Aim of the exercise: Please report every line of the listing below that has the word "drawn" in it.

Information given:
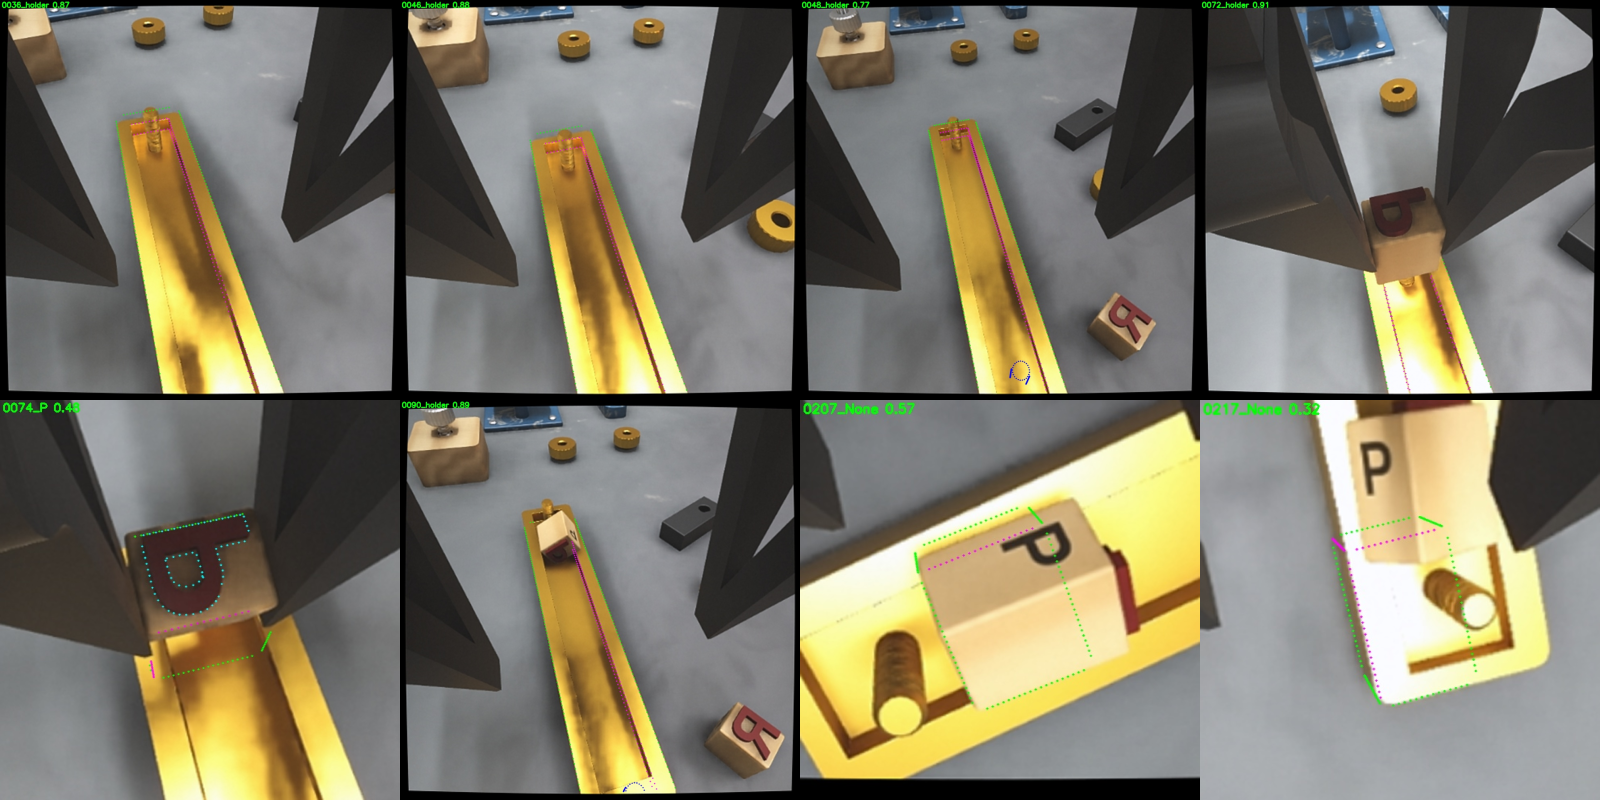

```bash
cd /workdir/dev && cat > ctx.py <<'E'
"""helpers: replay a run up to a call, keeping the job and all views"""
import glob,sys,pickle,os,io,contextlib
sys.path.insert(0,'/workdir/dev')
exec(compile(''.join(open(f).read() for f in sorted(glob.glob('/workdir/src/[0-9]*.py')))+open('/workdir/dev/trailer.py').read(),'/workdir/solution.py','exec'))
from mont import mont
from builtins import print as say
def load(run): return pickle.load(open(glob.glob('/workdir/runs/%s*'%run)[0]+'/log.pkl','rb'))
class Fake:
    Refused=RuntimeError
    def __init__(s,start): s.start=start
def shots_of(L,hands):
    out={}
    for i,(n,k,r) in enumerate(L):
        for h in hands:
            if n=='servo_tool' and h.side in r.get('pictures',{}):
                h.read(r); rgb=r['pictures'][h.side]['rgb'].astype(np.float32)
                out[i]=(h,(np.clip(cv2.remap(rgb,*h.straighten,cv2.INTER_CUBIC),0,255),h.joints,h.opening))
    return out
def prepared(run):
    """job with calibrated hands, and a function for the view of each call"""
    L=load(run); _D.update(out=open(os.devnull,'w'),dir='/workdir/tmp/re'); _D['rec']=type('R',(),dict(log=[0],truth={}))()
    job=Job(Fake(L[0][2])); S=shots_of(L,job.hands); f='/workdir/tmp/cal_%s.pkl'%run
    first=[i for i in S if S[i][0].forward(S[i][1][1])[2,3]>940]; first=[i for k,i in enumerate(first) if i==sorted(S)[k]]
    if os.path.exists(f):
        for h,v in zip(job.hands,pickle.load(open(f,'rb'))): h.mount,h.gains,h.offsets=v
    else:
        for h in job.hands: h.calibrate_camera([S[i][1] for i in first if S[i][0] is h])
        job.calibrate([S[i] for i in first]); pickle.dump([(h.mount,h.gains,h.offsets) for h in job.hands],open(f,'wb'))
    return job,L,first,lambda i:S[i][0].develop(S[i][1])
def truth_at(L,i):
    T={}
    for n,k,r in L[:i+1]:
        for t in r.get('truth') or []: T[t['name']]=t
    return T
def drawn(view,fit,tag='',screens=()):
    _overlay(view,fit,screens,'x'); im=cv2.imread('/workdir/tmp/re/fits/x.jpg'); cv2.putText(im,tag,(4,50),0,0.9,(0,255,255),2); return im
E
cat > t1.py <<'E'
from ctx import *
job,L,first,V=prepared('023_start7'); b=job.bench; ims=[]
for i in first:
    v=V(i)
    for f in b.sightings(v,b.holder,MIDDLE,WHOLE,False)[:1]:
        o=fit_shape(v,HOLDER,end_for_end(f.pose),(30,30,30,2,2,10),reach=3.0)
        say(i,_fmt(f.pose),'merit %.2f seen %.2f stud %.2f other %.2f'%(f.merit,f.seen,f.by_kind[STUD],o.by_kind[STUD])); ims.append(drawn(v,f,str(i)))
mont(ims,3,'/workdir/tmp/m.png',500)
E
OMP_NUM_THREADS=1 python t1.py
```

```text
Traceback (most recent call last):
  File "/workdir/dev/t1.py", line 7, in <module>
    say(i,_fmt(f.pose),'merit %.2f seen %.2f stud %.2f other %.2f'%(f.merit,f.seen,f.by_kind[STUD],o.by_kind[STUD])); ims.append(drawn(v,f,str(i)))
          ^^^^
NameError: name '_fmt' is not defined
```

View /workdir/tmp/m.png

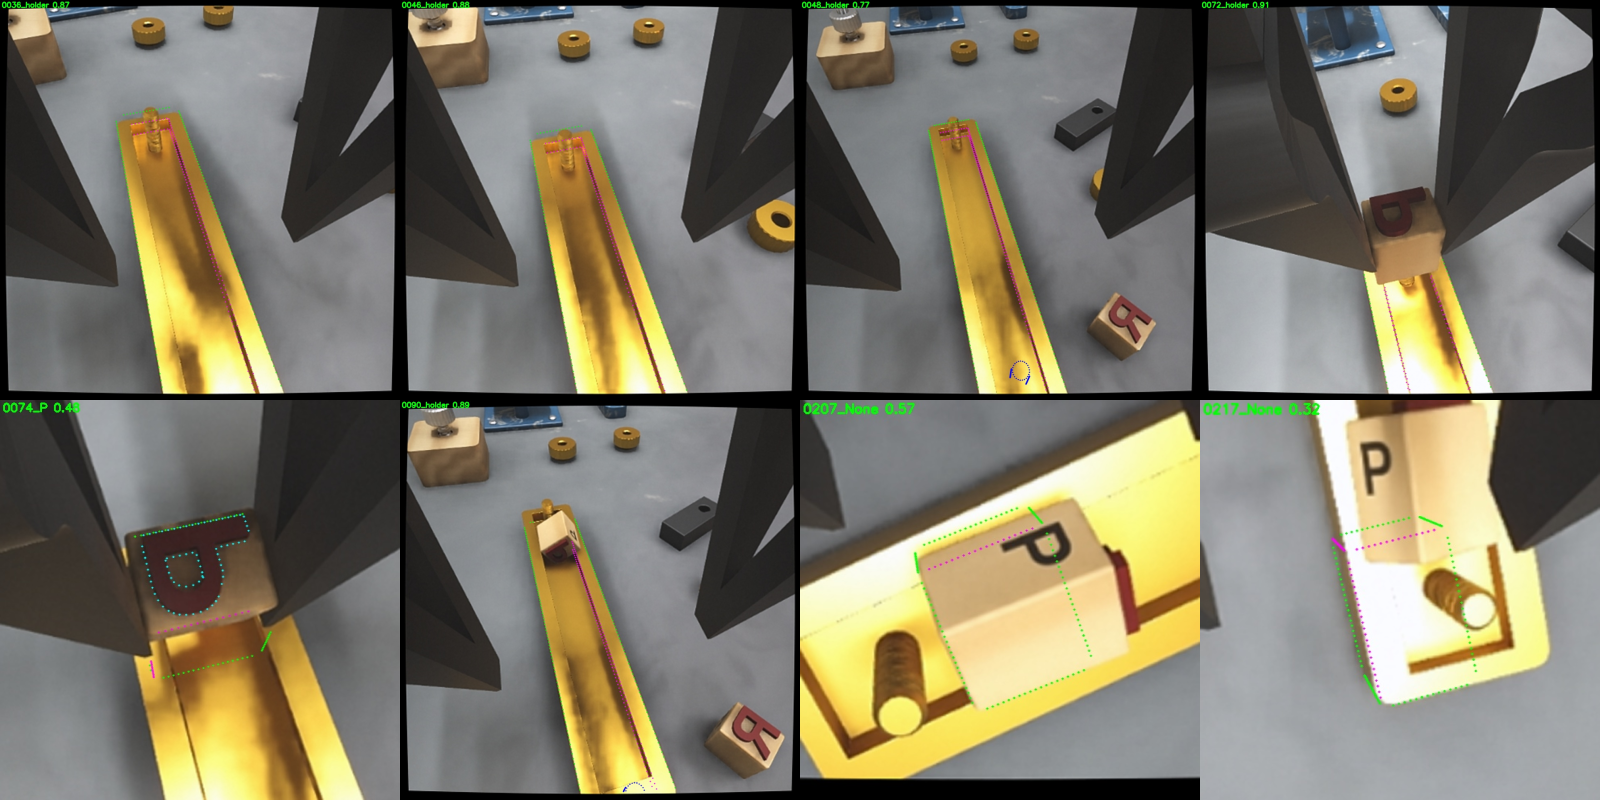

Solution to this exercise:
def drawn(view,fit,tag='',screens=()):
        say(i,_fmt(f.pose),'merit %.2f seen %.2f stud %.2f other %.2f'%(f.merit,f.seen,f.by_kind[STUD],o.by_kind[STUD])); ims.append(drawn(v,f,str(i)))
    say(i,_fmt(f.pose),'merit %.2f seen %.2f stud %.2f other %.2f'%(f.merit,f.seen,f.by_kind[STUD],o.by_kind[STUD])); ims.append(drawn(v,f,str(i)))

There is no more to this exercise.